Given an array of strings strs, group the anagrams together. You can return the answer in any order.

An Anagram is a word or phrase formed by rearranging the letters of a different word or phrase, typically using all the original letters exactly once.

Example 1:

Input: strs = ["eat","tea","tan","ate","nat","bat"] Output: [["bat"],["nat","tan"],["ate","eat","tea"]]

Example 2:

Input: strs = [""] Output: [[""]]

Example 3:

Input: strs = ["a"] Output: [["a"]]

Steps

1. Create a Dictionary: Use a dictionary to store anagrams. The key will be a sorted string representation of each word (since anagrams have the same letters, just rearranged), and the value will be a list of strings that are anagrams of that key.

2. Iterate Through Strings: Iterate through each string in the input array strs.

3. Sort and Use as Key: For each string, sort its characters alphabetically. This sorted string becomes the key in our dictionary.

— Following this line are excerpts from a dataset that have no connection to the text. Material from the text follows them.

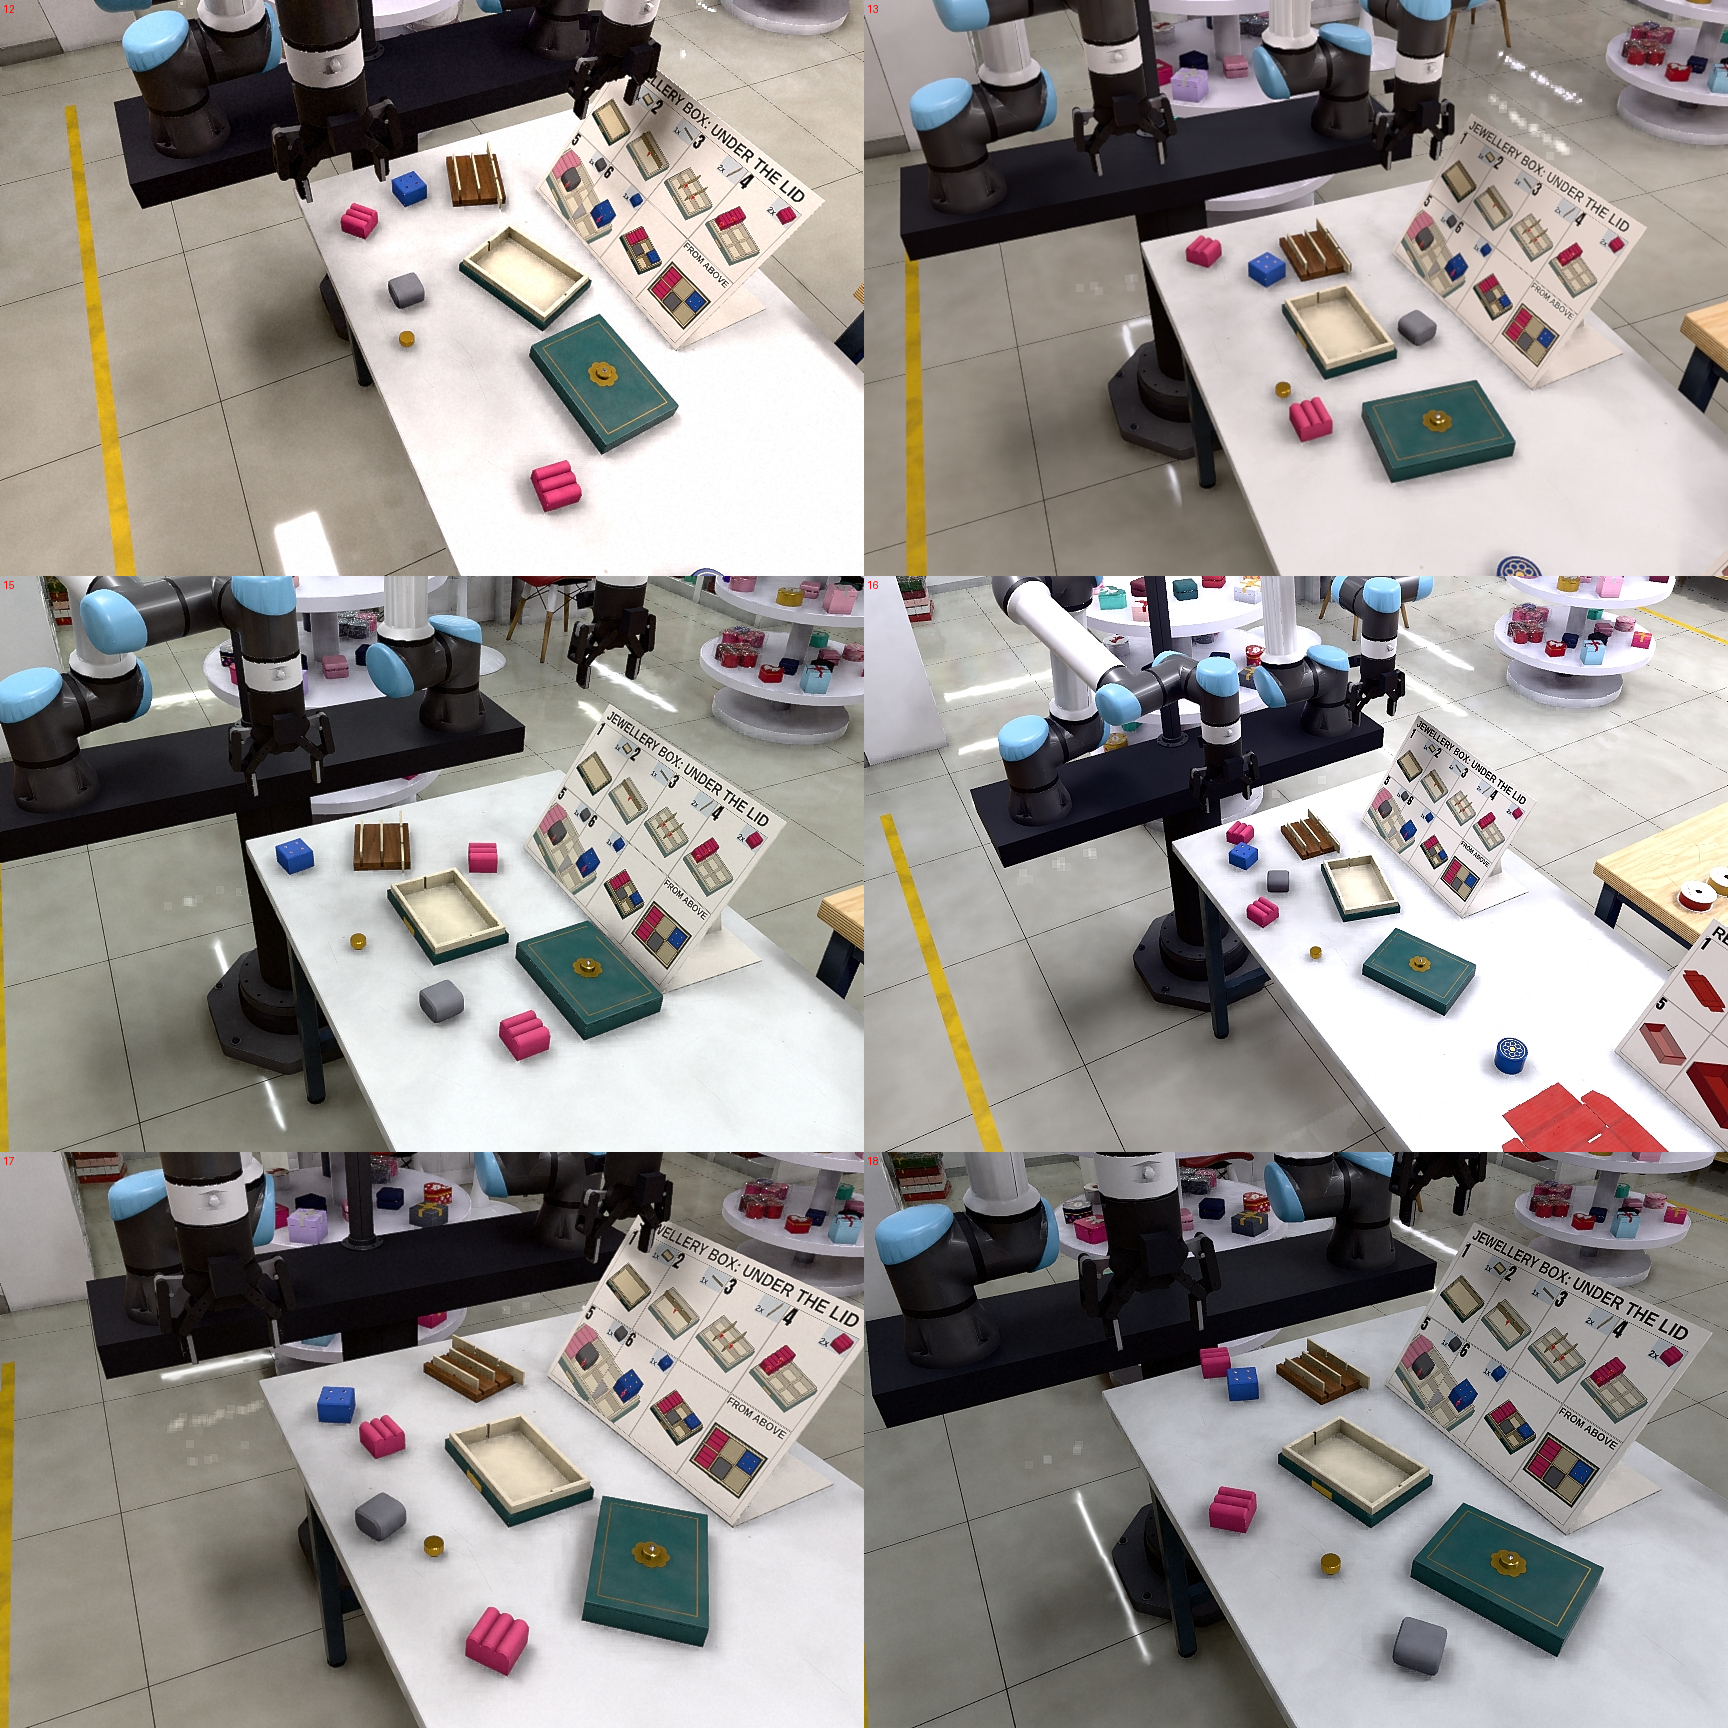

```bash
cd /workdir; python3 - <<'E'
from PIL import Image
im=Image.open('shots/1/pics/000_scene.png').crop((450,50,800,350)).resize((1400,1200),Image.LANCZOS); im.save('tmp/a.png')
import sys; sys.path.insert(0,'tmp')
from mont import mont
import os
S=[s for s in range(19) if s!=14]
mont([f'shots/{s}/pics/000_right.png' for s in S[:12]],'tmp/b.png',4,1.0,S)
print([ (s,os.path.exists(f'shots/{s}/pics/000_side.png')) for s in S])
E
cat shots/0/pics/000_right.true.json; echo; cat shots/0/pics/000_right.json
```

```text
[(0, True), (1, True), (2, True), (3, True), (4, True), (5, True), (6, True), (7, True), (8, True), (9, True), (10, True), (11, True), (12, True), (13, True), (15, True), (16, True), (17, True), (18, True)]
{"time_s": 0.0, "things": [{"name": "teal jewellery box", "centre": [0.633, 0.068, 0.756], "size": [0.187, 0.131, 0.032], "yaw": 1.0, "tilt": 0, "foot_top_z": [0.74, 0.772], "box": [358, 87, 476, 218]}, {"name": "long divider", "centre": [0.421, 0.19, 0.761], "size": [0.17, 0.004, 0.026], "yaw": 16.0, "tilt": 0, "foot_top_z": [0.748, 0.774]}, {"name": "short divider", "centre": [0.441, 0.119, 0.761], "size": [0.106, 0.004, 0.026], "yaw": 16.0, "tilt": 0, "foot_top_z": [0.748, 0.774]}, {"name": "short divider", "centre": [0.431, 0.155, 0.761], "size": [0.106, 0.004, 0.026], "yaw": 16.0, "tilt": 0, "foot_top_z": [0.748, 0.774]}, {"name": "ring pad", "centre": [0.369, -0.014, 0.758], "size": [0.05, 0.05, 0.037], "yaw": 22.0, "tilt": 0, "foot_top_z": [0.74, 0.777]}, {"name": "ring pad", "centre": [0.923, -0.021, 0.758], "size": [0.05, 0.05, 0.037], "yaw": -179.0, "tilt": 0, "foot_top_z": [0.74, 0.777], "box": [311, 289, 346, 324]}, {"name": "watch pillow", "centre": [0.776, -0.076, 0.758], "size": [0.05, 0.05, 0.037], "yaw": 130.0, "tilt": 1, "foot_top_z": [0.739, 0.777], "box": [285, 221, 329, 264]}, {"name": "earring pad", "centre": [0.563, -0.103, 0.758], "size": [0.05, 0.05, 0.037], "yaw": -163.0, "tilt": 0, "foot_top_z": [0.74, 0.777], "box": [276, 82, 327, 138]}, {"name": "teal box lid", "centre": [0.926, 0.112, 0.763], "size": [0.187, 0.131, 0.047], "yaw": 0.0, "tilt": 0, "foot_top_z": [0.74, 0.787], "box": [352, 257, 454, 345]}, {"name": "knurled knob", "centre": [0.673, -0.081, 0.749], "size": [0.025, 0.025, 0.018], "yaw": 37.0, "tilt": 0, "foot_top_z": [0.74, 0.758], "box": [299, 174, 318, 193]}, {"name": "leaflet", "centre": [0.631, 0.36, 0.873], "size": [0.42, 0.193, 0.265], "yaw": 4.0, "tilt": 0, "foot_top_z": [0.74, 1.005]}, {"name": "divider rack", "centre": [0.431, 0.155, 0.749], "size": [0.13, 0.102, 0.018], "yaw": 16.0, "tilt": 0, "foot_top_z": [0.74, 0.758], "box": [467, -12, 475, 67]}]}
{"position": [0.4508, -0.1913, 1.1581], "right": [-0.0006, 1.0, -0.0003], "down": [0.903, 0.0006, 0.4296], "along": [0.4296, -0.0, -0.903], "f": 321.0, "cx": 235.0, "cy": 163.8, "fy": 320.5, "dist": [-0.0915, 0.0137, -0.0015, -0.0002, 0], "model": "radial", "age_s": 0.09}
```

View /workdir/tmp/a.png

4. Add to Dictionary: If the sorted string (key) already exists in the dictionary, add the original unsorted string to its corresponding list (value). Otherwise, create a new entry in the dictionary with the sorted string as the key and a new list containing the original string as the value.

5. Return Values: Finally, return a list containing all the lists of anagrams (the values from the dictionary).

Explanation

The core idea is to use the sorted representation of each word as a unique identifier for its anagram group. Sorting ensures that different arrangements of the same letters will produce the same key. The dictionary efficiently groups anagrams based on this sorted key.

Code (C#)

using System;
using System.Collections.Generic;
using System.Linq;

public class Solution {
    public IList<IList<string>> GroupAnagrams(string[] strs) {
        Dictionary<string, List<string>> anagramGroups = new Dictionary<string, List<string>>();

        foreach (string str in strs) {
            char[] charArray = str.ToCharArray();
            Array.Sort(charArray);
            string sortedStr = new string(charArray);

            if (anagramGroups.ContainsKey(sortedStr)) {
                anagramGroups[sortedStr].Add(str);
            } else {
                anagramGroups[sortedStr] = new List<string>() { str };
            }
        }

        return anagramGroups.Values.ToList();
    }
}

Complexity

• Time Complexity: O(M * N * log N), where N is the average length of strings and M is the number of strings. The dominant factor is sorting each string (O(N * log N) per string), which we do M times.

• Space Complexity: O(M * N) in the worst case. This happens when all strings are anagrams of each other, resulting in one large list in the dictionary. In the best case (no anagrams), it's O(M). The space is primarily used to store the dictionary and its lists.